八代亜紀(CD)は、ビッグバンドの楽器が立体的に分離、楽音が色数豊かにひしめく。八代のボーカルも肉感を伴ってくっきり浮き上がり、歌の情念が濃くなる。ボブ・ジェームス・トリオ(SACD)は、ベースソロのローエンドが伸び、胴鳴りに厚みが出てオーディオのリアリズムはここから。さすがにドラムソロのバスドラの量感はまだまだだが、打撃の立ち上がりがつぶれずに解像感がある。ブルックナーの交響曲(SACD)は、エンクロージャーの余裕を得て隠れていた響きや余韻が目覚め、音楽の表情が豊かに増す。

ペア165,000円と607 S3より3万円強高いが、伸びしろは大きく、そつなく明快にまとまった607 S3に対し、606 S3は自然体の伸びやかなバランスに魅力がある。

■603 S3は能率も高く原寸大のリアリズムに近づく

唯一のフロアスタンディング型603 S3。ミッドに150mmコンティニュアム・コーン、ウーファーに165mmペーパーコーン×2の3ウェイ4スピーカー構成。ネットワークの音質補正用のバイパスコンデンサーの種類が変わり、使用個数もS2に比べ増えたという。またS2では台座の装着は任意だったが、S3では必須となった。本体の底部にスパイクが付く孔はなく、スパイクは台座に付ける。メーカーもこの状態で音を決めているという。

専用の台座にスパイクを装着。ウーファーはペーパーコーン

クラシック交響曲(SACD)は、末広がりの雄大な音場。603 S3は能率が90dBと高い(607 S3は84dB、606 S3は88dB)。チタンドームの裸の特性をそのまま生かし、レベル調整用の抵抗が入らないぶん音がクリアだという。いままで聴こえにくかった楽音が音場を埋めていく。

「603 S3」の試聴風景

ボブ・ジェームス・トリオ(SACD)は、ワイドレンジ化とエンクロージャーの余裕でベースソロやバスドラの量感が躍進、トリオ演奏のバランスと正確な定位が再現され原寸大のリアリズムに一歩近づく。アナログ再生も好結果。ビッグバンドジャズは重量感豊かなリズムセクションの支えでトランペットソロやブラスが対比的に生彩を発揮。ミッドレンジドライバーが独立しているがゆえの再生上の余裕で、ボーカルは声と体を使い切って爽快に歌う。

背面端子は横1列に配置し、キャビネットから独立している

交響曲(アナログ)はクレッシェンドのリニアリティ豊かなエネルギーの高まりに溜飲が下がる。音量レベルが上がっていっても歪まず、なめらかな質感を失わないのはB&Wの美学。ペア382,800円でそれを手にできる。

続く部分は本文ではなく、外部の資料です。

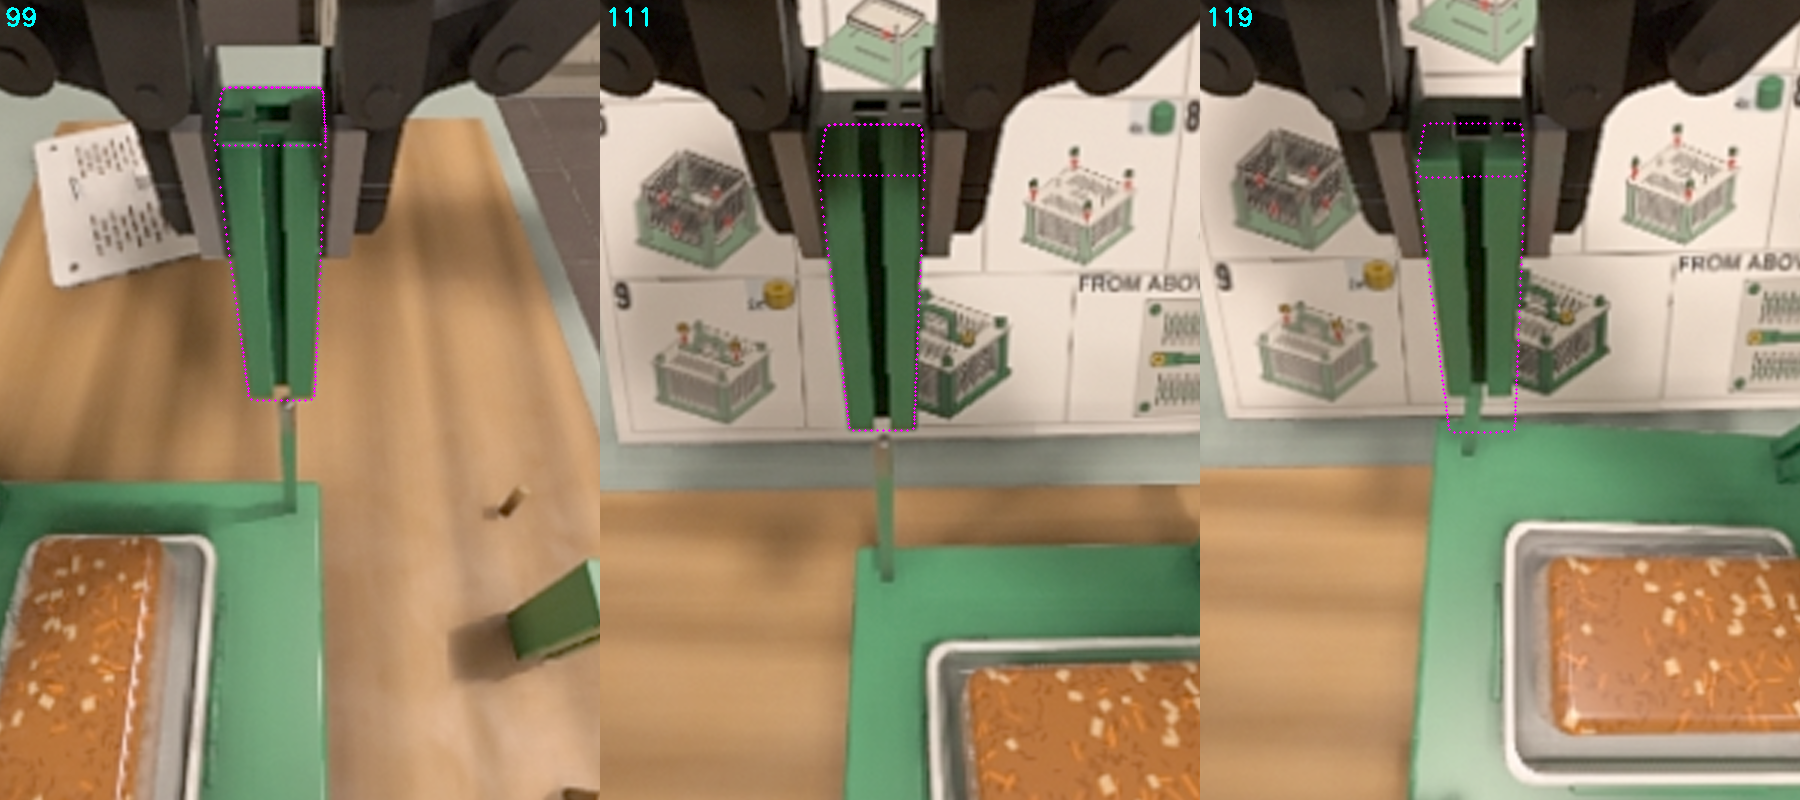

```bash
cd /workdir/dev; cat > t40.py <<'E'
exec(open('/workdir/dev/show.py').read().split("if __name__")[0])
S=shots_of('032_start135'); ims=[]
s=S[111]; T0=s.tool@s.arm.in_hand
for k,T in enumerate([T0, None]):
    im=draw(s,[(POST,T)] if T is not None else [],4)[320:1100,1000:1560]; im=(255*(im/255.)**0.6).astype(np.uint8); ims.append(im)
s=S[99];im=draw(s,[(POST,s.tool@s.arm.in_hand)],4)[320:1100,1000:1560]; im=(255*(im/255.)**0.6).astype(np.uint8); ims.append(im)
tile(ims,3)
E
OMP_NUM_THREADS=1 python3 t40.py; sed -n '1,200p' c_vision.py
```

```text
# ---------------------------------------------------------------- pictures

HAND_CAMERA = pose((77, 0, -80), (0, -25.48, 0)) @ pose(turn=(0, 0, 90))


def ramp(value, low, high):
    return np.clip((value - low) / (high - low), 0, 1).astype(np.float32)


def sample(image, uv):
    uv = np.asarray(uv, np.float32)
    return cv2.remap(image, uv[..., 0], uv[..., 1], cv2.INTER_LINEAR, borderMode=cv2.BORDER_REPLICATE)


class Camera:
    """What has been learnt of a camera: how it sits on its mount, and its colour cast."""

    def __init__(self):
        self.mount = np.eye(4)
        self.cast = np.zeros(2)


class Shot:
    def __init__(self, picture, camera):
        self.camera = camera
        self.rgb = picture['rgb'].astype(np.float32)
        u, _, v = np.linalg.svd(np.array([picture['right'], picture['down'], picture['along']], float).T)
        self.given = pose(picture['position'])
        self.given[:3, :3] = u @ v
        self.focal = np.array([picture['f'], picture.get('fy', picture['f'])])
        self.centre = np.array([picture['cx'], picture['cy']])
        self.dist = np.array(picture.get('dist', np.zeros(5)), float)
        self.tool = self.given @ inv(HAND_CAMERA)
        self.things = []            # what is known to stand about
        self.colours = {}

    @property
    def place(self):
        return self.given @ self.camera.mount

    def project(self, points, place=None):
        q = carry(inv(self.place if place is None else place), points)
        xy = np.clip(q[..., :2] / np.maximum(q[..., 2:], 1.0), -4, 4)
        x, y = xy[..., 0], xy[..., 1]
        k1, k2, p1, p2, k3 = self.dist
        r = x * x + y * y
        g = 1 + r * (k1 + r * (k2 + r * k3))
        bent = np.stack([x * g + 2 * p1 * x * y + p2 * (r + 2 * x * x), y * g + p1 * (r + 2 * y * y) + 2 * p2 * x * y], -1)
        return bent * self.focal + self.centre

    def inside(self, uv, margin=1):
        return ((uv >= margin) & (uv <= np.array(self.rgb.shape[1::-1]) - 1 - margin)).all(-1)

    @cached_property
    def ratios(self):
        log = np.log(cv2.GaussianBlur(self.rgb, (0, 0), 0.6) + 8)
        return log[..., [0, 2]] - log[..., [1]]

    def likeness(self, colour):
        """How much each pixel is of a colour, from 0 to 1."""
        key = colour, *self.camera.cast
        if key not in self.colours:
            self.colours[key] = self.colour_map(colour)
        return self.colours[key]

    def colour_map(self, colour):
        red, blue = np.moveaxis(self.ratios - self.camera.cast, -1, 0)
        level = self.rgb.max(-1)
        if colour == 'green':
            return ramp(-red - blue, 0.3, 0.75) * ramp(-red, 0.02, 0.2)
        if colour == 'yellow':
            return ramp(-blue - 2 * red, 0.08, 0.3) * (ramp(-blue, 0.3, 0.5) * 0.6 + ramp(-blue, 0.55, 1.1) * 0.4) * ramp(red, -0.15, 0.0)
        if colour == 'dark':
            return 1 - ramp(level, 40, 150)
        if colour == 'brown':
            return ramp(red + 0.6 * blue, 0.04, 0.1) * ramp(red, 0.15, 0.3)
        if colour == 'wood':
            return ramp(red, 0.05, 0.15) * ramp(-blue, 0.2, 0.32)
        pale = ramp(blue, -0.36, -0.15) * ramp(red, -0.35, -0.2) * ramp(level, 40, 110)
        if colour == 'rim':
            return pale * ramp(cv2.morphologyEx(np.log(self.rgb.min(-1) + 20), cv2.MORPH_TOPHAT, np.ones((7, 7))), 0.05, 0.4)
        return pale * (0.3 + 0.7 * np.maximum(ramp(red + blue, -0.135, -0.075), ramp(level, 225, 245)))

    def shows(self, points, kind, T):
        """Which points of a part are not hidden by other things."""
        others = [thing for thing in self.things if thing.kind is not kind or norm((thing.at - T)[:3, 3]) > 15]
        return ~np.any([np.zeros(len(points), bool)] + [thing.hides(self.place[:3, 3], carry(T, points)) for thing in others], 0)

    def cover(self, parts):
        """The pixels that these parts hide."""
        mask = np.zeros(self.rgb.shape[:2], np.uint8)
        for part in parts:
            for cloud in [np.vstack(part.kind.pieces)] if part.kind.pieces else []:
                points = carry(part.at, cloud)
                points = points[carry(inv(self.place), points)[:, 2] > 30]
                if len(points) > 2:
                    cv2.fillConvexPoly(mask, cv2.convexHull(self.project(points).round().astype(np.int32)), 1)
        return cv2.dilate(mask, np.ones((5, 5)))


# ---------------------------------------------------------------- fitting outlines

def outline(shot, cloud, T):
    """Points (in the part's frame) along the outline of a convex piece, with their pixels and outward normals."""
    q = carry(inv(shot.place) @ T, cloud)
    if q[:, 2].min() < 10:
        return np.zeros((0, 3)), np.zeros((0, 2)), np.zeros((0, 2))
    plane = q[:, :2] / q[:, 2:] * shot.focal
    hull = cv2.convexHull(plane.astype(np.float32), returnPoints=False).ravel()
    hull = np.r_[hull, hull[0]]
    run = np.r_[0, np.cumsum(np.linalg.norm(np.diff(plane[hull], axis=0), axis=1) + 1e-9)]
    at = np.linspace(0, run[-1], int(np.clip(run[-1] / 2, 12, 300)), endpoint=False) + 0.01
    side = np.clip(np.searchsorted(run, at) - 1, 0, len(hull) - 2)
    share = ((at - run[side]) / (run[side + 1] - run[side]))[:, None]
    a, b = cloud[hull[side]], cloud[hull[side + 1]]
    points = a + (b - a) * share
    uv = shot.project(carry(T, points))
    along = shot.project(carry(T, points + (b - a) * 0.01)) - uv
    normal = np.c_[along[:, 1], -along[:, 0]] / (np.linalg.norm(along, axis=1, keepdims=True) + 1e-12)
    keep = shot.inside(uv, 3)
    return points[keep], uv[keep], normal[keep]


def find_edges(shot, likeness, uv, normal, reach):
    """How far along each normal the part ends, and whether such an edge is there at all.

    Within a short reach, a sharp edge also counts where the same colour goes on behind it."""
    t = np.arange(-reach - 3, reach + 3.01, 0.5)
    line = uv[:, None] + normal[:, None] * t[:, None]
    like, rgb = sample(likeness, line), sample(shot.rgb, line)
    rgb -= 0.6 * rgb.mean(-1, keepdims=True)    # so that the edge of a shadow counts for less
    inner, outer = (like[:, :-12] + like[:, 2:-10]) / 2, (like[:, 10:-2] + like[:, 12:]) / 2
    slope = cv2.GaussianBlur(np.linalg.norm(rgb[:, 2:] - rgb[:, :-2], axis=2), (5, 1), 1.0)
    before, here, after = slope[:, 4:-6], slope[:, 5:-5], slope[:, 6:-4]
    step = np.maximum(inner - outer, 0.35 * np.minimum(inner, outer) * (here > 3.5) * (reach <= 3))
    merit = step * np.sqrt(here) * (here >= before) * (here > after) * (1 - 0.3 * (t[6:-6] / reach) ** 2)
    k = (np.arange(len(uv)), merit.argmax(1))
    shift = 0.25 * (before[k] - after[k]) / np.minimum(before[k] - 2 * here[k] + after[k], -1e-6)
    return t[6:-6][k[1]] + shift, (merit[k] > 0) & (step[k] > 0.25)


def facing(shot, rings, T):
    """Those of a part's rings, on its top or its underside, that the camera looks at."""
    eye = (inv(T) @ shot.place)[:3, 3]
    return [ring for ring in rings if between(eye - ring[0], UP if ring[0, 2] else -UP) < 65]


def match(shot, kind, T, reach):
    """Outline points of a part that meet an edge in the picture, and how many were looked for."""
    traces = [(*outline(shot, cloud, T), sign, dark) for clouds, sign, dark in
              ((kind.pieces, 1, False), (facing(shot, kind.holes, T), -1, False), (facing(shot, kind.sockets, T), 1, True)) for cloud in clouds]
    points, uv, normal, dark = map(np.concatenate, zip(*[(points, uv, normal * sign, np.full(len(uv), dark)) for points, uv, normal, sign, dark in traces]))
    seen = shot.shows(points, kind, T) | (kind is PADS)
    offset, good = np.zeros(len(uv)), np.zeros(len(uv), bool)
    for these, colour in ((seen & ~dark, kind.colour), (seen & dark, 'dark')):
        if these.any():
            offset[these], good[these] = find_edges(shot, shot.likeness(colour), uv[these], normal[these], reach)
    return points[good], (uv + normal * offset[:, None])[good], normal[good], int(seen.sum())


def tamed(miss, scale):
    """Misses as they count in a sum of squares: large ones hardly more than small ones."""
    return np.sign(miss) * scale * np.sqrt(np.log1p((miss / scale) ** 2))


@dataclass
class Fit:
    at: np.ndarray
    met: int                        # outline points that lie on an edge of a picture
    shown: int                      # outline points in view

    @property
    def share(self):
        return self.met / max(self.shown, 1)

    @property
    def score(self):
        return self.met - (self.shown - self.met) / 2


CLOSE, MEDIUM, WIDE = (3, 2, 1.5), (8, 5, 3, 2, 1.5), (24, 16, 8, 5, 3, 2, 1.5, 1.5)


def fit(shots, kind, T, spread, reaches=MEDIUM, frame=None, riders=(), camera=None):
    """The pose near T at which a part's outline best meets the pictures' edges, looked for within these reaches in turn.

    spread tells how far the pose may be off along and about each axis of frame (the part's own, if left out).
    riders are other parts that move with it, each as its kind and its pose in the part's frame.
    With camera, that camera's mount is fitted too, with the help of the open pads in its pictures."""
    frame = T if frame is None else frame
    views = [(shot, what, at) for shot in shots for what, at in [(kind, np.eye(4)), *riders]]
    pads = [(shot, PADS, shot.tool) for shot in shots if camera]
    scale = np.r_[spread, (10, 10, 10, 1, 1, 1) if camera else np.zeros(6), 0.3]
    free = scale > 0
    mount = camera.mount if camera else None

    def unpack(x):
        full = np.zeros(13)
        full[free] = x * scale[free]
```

B&Wのレギュラー3ラインをあえて性格分けすると、色付けを排した妥協のない厳密な原音再生(800)、原音再生は変わらないものの音楽美の表出を積極的に追求(700)、ニュートラルサウンドを遵守しつつ現代の多様なソースに対応(600)というところだが、近年3ラインの音質差が狭まっている。

高域用ドライバーの振動板素材の音質が少なからず性格形成に寄与してきたわけだが、チタンドームを得て、600 S3の音質は、カーボンドームの700系ににじり寄ったように感じられる。700 Signatureが高価格化したいま、600 S3の価格設定は魅力的だ。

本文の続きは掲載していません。